Сейчас лучше смеяться над ним, чем принимать всерьез. Потому что если всерьез, то можно ведь и разозлиться. А если подумать о том, что убивать-то он и правда умеет, и что котенок совсем не домашний, разозлиться можно по-настоящему.

Мартин осторожно, стараясь не коснуться раны, отвел в сторону изодранную полу плаща. Вытянул из кобуры один из «Аспидов». Снова посмотрел на зажмурившегося Занозу. Тот приоткрыл один глаз. 

Нет, нельзя на него злиться. Даже если захочешь — не получится.

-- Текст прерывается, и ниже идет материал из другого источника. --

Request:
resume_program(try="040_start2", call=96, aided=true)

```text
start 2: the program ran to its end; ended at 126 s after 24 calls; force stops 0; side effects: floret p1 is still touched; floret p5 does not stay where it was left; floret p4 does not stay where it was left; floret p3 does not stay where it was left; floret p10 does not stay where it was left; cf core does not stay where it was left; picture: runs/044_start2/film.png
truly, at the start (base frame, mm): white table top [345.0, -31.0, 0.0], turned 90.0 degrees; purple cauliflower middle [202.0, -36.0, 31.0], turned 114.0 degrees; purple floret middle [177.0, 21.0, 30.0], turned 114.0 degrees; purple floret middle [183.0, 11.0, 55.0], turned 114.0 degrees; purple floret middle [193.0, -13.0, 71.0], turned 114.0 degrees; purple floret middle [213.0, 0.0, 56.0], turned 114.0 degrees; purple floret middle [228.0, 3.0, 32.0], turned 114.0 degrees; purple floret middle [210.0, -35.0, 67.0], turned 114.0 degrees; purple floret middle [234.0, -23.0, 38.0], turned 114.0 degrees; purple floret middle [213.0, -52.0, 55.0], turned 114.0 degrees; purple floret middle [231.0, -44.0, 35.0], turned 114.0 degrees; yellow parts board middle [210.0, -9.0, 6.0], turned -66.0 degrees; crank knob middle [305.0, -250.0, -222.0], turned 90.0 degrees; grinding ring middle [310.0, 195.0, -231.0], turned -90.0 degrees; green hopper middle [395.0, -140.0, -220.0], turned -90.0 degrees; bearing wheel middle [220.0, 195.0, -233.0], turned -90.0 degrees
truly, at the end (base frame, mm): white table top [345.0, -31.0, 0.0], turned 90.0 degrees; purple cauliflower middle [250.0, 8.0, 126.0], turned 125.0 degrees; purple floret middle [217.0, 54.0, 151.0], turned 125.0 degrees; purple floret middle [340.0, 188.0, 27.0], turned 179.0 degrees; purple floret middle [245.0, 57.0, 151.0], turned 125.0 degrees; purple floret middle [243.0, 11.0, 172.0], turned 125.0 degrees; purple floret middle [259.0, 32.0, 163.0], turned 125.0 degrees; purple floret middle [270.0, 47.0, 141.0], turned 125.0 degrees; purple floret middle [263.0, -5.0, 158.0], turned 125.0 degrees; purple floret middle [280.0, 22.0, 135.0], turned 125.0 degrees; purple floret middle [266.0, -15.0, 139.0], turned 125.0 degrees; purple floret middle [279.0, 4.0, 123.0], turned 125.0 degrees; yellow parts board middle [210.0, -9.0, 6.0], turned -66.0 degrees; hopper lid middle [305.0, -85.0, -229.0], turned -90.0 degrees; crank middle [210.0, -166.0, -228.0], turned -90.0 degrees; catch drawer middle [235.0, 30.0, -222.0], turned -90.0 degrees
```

— Будь здесь, — сказал Заноза, — следи за мной. «Поцелуй» не должен быть дольше двух секунд. На третьей — стреляй. Три коротких очереди. Это двенадцать пуль. Мне сейчас меньше нужно, но лучше перестраховаться. Передвинь там слева переключатель, он у меня на одиночных. И не отходи далеко. Стрелять нужно в голову. Промахнешься — попадешь в девушку. Это плохо.

Нет. Не смешной упырь. Страшный, голодный, и больной на всю башку. Ничего в нем нет смешного. «Пожалуй, мне нравится иметь дело с демонами». Он не сомневался, что Мартин будет стрелять. Отказывал ему в любых человеческих чувствах? Ага, так и есть. И было бы бессовестным враньем сказать, что Мартину это не понравилось.